Response efficacy was used as the bifurcation variable x2 (mean score = 4.36, SD = 0.88). Response efficacy measures the perceived effectiveness of condom use in preventing HIV infection. This variable was measured using three items (Cronbach alpha = 0.80). An example item read: “Condoms are an important way to prevent you from getting a sexually transmitted disease (STD).” Items were assessed using the 5-point Likert scale with 1 (strongly disagree) and 5 (strongly agree).
According to behavioral theory and the cusp catastrophe model, there should be a positive relationship between HIV knowledge x1 and the outcome variable condom-use self-efficacy y. Different from conventional regression analysis, in cusp catastrophe model, the continuous relationship between x1 and y can be bifurcated by x2, the response efficacy or perceived effectiveness of condom use.
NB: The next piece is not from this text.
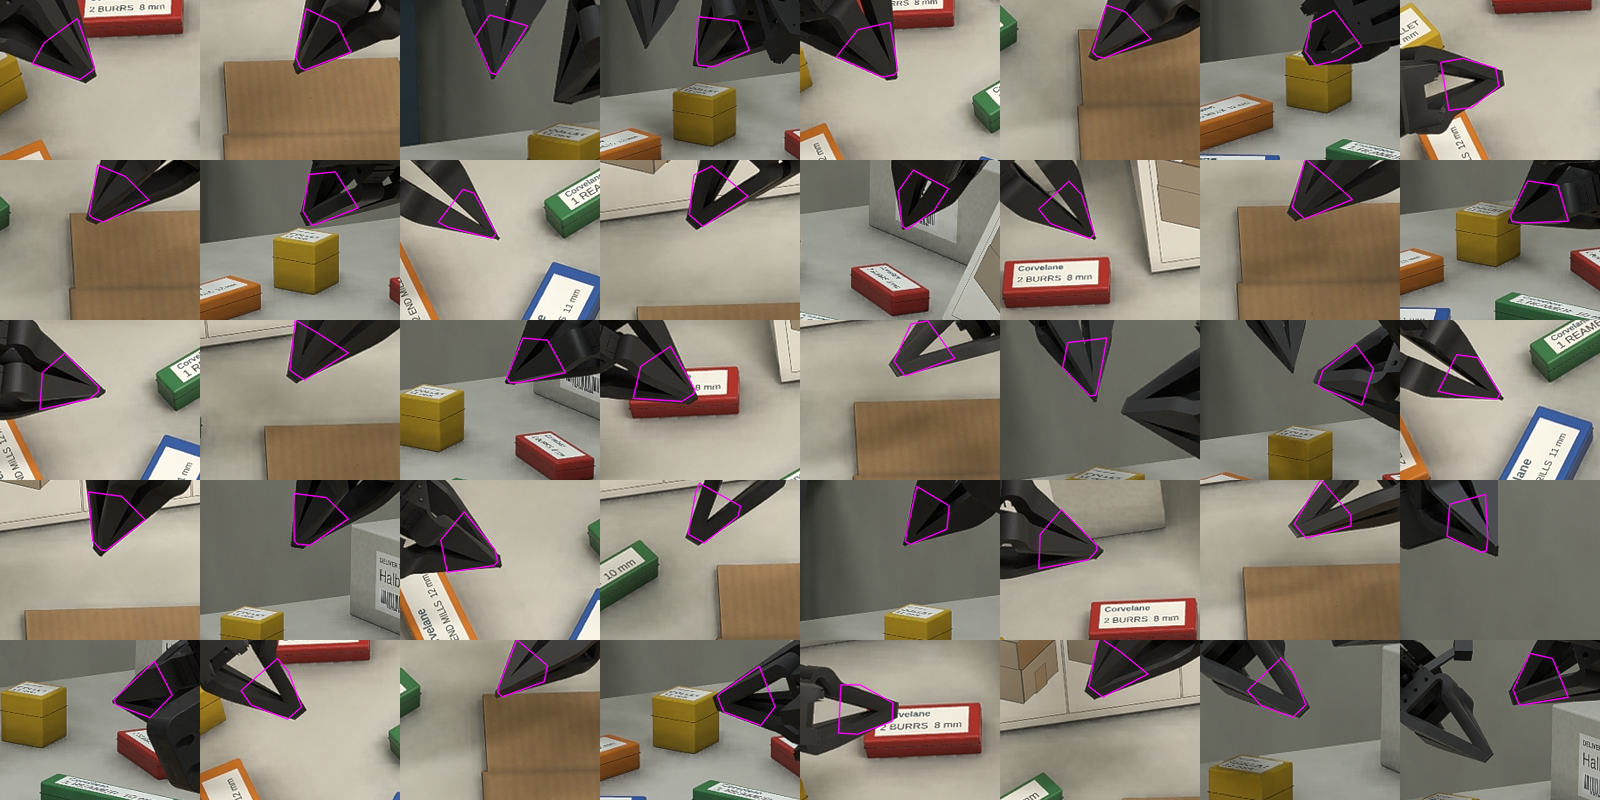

When x2 is located behind the bifurcation point O, the positive relationship between x1 and y will be continuous; however, when the bifurcation variable x2 is located in front of point O, changes in y will become discrete with two y values distributed at all (x1, x2) points corresponding to the cusp equilibrium surface.

4.2. Linear Regression Analysis

Results from linear regression analysis as a conventional approach are presented in Table 3. Results in the table indicate a significant and positive association of x1 (HIV knowledge, β = 0.0080, p < 0.01) and x2 (the perceived condom efficacy, β = 0.2033, p < 0.01) with y (condom-use self-efficacy). The positive relationships are supported by the behavioral theory. However, the R2 estimated from the linear regression, including the adjusted R2 was less than 8%, rather small.

4.3. SDECusp Analysis

The data analyzed using the linear regression method in the previous section were re-analyzed using the SDECusp. The analysis was implemented using Grasman’s R package “cusp” [18]. The package is available free of change and detailed description of this “cusp” package is also available at http://cran.r-project.org/web/packages/cusp/vignettes/Cusp-JSS.pdf.
Before analysis, the two predictor variable and the outcome variable were standardized, as suggested by the R package as denoted by A and B in Table 4 below, which summarizes the main findings from the SDECusp modeling analysis.
First, the SDECusp results indicate that the asymmetry variable x1 (HIV knowledge, a = 0.1760, p < 0.01) and the bifurcation variable x2 (perceived condom efficacy, b = 0.2147, p < 0.01) were highly significant in predicting the outcome variable y (condom use self-efficacy), as observed from the linear regression analysis.
Furthermore, the estimated R2 for the cusp modeling was 34%, much greater than 7.8%, the R2 for linear regression model. This result indicates the superiority of cusp catastrophe model over linear regression model in quantifying the relationship between the predictor and the outcome variable. Chi-square test also demonstrated that the data could be better modeled with a cusp catastrophe than a linear regression model (χ2 = 1110, df = 2, p < 0.0001).
A more in-depth review of the modeling results indicated that differences between the estimated coefficient a1 for the asymmetry variable and b1 for the bifurcation variable were much smaller from cusp catastrophe model (0.1760 and 0.2147) than from the linear regression model (0.0080 and 0.2033).
To display the SDECusp model fitting over the cusp catastrophe control plane (α = asymmetry, β = bifurcation), as seen in Figure 1 (i.e., the 2-d contour plane projected from cusp 3-d surface), we make use of the parameter estimates (i.e., a0, a1, b0 and b1) from Table 4 and the standardized A and B to calculate the standardized asymmetry control factor α and the bifurcation control factor β. These standardized factors are then transformed back to the original scales as seen in Figure 3. All of the data points (n = 1790) are plotted in Figure 3.
Overall, 1723 out of the 1790 were located within the cusp region. If this is true, that condom-use self-efficacy among 96% (1723/1790) of the participants was not stable but subject to rapid change. The remaining 272 data points were located in the upper stable region; they present the participants with high condom-use self-efficacy. No data point was observed anywhere else on the equilibrium plane.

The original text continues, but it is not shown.